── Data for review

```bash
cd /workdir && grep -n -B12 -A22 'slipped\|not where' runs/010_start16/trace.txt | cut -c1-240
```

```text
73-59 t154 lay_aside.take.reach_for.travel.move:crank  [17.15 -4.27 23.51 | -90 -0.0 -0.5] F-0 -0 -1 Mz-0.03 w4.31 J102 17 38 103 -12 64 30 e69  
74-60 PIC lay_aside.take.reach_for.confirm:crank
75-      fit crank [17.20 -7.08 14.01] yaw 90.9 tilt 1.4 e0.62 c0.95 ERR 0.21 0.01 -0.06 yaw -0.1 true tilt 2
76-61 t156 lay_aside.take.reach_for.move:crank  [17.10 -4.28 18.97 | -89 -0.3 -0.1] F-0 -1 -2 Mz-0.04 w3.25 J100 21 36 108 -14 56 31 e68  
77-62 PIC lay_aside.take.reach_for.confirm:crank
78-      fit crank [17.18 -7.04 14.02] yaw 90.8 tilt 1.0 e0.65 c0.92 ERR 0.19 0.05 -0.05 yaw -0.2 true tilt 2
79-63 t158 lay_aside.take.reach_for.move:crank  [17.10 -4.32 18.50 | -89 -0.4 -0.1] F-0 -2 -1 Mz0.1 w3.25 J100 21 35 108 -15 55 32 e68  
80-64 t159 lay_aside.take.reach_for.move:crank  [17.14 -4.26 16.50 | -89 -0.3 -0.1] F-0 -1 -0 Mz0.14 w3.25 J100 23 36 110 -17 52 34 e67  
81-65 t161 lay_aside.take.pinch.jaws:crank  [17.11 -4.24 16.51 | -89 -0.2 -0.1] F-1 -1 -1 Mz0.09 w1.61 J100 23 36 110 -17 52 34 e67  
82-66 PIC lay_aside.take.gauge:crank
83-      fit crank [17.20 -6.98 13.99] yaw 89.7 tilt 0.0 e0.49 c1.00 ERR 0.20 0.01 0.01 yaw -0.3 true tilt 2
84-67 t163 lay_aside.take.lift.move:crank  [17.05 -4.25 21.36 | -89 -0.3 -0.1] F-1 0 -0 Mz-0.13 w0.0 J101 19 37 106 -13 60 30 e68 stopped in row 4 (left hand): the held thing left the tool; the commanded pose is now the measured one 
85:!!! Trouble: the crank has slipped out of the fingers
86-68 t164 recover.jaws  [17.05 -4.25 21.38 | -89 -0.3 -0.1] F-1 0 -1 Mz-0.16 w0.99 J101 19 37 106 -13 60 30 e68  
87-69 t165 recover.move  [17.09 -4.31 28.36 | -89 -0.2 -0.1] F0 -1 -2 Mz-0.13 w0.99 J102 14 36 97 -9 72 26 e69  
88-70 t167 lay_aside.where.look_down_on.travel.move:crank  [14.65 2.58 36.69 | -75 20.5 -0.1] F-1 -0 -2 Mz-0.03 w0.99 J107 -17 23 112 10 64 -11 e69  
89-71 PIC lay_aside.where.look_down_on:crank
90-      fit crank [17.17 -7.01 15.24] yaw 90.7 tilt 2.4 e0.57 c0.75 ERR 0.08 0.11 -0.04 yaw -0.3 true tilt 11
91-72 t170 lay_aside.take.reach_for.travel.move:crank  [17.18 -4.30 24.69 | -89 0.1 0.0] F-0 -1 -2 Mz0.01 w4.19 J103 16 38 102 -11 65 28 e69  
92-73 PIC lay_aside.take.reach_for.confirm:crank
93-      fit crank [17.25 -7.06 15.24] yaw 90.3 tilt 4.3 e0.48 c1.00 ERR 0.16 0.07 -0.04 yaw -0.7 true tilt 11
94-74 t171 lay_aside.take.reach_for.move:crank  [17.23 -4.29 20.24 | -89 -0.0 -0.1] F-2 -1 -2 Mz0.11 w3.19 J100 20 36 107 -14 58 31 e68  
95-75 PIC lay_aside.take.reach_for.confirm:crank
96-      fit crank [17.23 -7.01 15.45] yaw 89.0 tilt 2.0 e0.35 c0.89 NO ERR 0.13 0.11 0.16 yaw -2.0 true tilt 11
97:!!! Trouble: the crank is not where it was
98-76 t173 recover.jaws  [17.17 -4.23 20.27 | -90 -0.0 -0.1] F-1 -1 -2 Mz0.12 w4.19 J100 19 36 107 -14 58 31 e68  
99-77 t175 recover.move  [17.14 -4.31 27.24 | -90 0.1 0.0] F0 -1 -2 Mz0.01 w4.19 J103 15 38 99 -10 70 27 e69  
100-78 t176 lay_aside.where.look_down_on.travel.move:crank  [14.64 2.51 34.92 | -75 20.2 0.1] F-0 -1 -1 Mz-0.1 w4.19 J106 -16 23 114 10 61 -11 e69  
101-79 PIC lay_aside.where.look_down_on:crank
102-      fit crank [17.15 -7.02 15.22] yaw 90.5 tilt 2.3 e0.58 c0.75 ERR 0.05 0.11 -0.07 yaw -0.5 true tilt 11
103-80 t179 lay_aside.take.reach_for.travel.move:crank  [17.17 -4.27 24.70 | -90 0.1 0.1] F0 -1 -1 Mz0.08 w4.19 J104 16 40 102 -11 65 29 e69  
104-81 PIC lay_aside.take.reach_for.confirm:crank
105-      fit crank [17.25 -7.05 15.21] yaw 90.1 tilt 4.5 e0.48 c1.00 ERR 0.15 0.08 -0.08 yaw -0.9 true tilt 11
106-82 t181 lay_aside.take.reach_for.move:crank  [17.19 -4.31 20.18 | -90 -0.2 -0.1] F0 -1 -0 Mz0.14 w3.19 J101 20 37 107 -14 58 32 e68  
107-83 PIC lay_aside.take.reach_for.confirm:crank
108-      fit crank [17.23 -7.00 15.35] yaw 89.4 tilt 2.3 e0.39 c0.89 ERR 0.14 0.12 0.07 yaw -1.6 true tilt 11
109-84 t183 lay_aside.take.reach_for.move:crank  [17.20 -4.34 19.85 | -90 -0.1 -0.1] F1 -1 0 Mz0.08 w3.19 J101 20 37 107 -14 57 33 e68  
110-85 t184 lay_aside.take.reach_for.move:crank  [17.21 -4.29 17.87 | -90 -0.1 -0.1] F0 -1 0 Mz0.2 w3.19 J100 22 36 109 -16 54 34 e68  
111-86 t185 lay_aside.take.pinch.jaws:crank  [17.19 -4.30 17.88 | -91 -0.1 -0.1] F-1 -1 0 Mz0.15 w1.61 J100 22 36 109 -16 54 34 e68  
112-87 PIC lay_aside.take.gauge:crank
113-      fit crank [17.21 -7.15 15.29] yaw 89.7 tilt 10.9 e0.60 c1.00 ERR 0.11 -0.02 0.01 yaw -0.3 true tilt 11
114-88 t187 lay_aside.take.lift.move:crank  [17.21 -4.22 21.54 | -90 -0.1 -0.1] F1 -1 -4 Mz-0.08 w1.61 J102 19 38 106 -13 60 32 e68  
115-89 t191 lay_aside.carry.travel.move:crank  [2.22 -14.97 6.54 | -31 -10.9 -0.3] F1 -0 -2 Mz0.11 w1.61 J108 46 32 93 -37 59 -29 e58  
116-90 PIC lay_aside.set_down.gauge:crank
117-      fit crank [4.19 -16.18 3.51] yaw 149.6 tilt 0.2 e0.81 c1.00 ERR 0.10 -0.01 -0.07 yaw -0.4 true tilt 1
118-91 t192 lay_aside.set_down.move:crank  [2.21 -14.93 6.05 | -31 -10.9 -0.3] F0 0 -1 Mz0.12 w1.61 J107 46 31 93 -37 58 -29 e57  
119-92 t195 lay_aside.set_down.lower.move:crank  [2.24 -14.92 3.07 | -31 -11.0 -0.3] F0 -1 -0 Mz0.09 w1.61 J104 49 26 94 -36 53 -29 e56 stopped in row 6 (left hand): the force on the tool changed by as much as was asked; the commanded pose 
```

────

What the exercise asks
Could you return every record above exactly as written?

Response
```bash
cd /workdir && grep -n -B12 -A22 'slipped\|not where' runs/010_start16/trace.txt | cut -c1-240
```

```text
73-59 t154 lay_aside.take.reach_for.travel.move:crank  [17.15 -4.27 23.51 | -90 -0.0 -0.5] F-0 -0 -1 Mz-0.03 w4.31 J102 17 38 103 -12 64 30 e69  
74-60 PIC lay_aside.take.reach_for.confirm:crank
75-      fit crank [17.20 -7.08 14.01] yaw 90.9 tilt 1.4 e0.62 c0.95 ERR 0.21 0.01 -0.06 yaw -0.1 true tilt 2
76-61 t156 lay_aside.take.reach_for.move:crank  [17.10 -4.28 18.97 | -89 -0.3 -0.1] F-0 -1 -2 Mz-0.04 w3.25 J100 21 36 108 -14 56 31 e68  
77-62 PIC lay_aside.take.reach_for.confirm:crank
78-      fit crank [17.18 -7.04 14.02] yaw 90.8 tilt 1.0 e0.65 c0.92 ERR 0.19 0.05 -0.05 yaw -0.2 true tilt 2
79-63 t158 lay_aside.take.reach_for.move:crank  [17.10 -4.32 18.50 | -89 -0.4 -0.1] F-0 -2 -1 Mz0.1 w3.25 J100 21 35 108 -15 55 32 e68  
80-64 t159 lay_aside.take.reach_for.move:crank  [17.14 -4.26 16.50 | -89 -0.3 -0.1] F-0 -1 -0 Mz0.14 w3.25 J100 23 36 110 -17 52 34 e67  
81-65 t161 lay_aside.take.pinch.jaws:crank  [17.11 -4.24 16.51 | -89 -0.2 -0.1] F-1 -1 -1 Mz0.09 w1.61 J100 23 36 110 -17 52 34 e67  
82-66 PIC lay_aside.take.gauge:crank
83-      fit crank [17.20 -6.98 13.99] yaw 89.7 tilt 0.0 e0.49 c1.00 ERR 0.20 0.01 0.01 yaw -0.3 true tilt 2
84-67 t163 lay_aside.take.lift.move:crank  [17.05 -4.25 21.36 | -89 -0.3 -0.1] F-1 0 -0 Mz-0.13 w0.0 J101 19 37 106 -13 60 30 e68 stopped in row 4 (left hand): the held thing left the tool; the commanded pose is now the measured one 
85:!!! Trouble: the crank has slipped out of the fingers
86-68 t164 recover.jaws  [17.05 -4.25 21.38 | -89 -0.3 -0.1] F-1 0 -1 Mz-0.16 w0.99 J101 19 37 106 -13 60 30 e68  
87-69 t165 recover.move  [17.09 -4.31 28.36 | -89 -0.2 -0.1] F0 -1 -2 Mz-0.13 w0.99 J102 14 36 97 -9 72 26 e69  
88-70 t167 lay_aside.where.look_down_on.travel.move:crank  [14.65 2.58 36.69 | -75 20.5 -0.1] F-1 -0 -2 Mz-0.03 w0.99 J107 -17 23 112 10 64 -11 e69  
89-71 PIC lay_aside.where.look_down_on:crank
90-      fit crank [17.17 -7.01 15.24] yaw 90.7 tilt 2.4 e0.57 c0.75 ERR 0.08 0.11 -0.04 yaw -0.3 true tilt 11
91-72 t170 lay_aside.take.reach_for.travel.move:crank  [17.18 -4.30 24.69 | -89 0.1 0.0] F-0 -1 -2 Mz0.01 w4.19 J103 16 38 102 -11 65 28 e69  
92-73 PIC lay_aside.take.reach_for.confirm:crank
93-      fit crank [17.25 -7.06 15.24] yaw 90.3 tilt 4.3 e0.48 c1.00 ERR 0.16 0.07 -0.04 yaw -0.7 true tilt 11
94-74 t171 lay_aside.take.reach_for.move:crank  [17.23 -4.29 20.24 | -89 -0.0 -0.1] F-2 -1 -2 Mz0.11 w3.19 J100 20 36 107 -14 58 31 e68  
95-75 PIC lay_aside.take.reach_for.confirm:crank
96-      fit crank [17.23 -7.01 15.45] yaw 89.0 tilt 2.0 e0.35 c0.89 NO ERR 0.13 0.11 0.16 yaw -2.0 true tilt 11
97:!!! Trouble: the crank is not where it was
98-76 t173 recover.jaws  [17.17 -4.23 20.27 | -90 -0.0 -0.1] F-1 -1 -2 Mz0.12 w4.19 J100 19 36 107 -14 58 31 e68  
99-77 t175 recover.move  [17.14 -4.31 27.24 | -90 0.1 0.0] F0 -1 -2 Mz0.01 w4.19 J103 15 38 99 -10 70 27 e69  
100-78 t176 lay_aside.where.look_down_on.travel.move:crank  [14.64 2.51 34.92 | -75 20.2 0.1] F-0 -1 -1 Mz-0.1 w4.19 J106 -16 23 114 10 61 -11 e69  
101-79 PIC lay_aside.where.look_down_on:crank
102-      fit crank [17.15 -7.02 15.22] yaw 90.5 tilt 2.3 e0.58 c0.75 ERR 0.05 0.11 -0.07 yaw -0.5 true tilt 11
103-80 t179 lay_aside.take.reach_for.travel.move:crank  [17.17 -4.27 24.70 | -90 0.1 0.1] F0 -1 -1 Mz0.08 w4.19 J104 16 40 102 -11 65 29 e69  
104-81 PIC lay_aside.take.reach_for.confirm:crank
105-      fit crank [17.25 -7.05 15.21] yaw 90.1 tilt 4.5 e0.48 c1.00 ERR 0.15 0.08 -0.08 yaw -0.9 true tilt 11
106-82 t181 lay_aside.take.reach_for.move:crank  [17.19 -4.31 20.18 | -90 -0.2 -0.1] F0 -1 -0 Mz0.14 w3.19 J101 20 37 107 -14 58 32 e68  
107-83 PIC lay_aside.take.reach_for.confirm:crank
108-      fit crank [17.23 -7.00 15.35] yaw 89.4 tilt 2.3 e0.39 c0.89 ERR 0.14 0.12 0.07 yaw -1.6 true tilt 11
109-84 t183 lay_aside.take.reach_for.move:crank  [17.20 -4.34 19.85 | -90 -0.1 -0.1] F1 -1 0 Mz0.08 w3.19 J101 20 37 107 -14 57 33 e68  
110-85 t184 lay_aside.take.reach_for.move:crank  [17.21 -4.29 17.87 | -90 -0.1 -0.1] F0 -1 0 Mz0.2 w3.19 J100 22 36 109 -16 54 34 e68  
111-86 t185 lay_aside.take.pinch.jaws:crank  [17.19 -4.30 17.88 | -91 -0.1 -0.1] F-1 -1 0 Mz0.15 w1.61 J100 22 36 109 -16 54 34 e68  
112-87 PIC lay_aside.take.gauge:crank
113-      fit crank [17.21 -7.15 15.29] yaw 89.7 tilt 10.9 e0.60 c1.00 ERR 0.11 -0.02 0.01 yaw -0.3 true tilt 11
114-88 t187 lay_aside.take.lift.move:crank  [17.21 -4.22 21.54 | -90 -0.1 -0.1] F1 -1 -4 Mz-0.08 w1.61 J102 19 38 106 -13 60 32 e68  
115-89 t191 lay_aside.carry.travel.move:crank  [2.22 -14.97 6.54 | -31 -10.9 -0.3] F1 -0 -2 Mz0.11 w1.61 J108 46 32 93 -37 59 -29 e58  
116-90 PIC lay_aside.set_down.gauge:crank
117-      fit crank [4.19 -16.18 3.51] yaw 149.6 tilt 0.2 e0.81 c1.00 ERR 0.10 -0.01 -0.07 yaw -0.4 true tilt 1
118-91 t192 lay_aside.set_down.move:crank  [2.21 -14.93 6.05 | -31 -10.9 -0.3] F0 0 -1 Mz0.12 w1.61 J107 46 31 93 -37 58 -29 e57  
119-92 t195 lay_aside.set_down.lower.move:crank  [2.24 -14.92 3.07 | -31 -11.0 -0.3] F0 -1 -0 Mz0.09 w1.61 J104 49 26 94 -36 53 -29 e56 stopped in row 6 (left hand): the force on the tool changed by as much as was asked; the commanded pose 
```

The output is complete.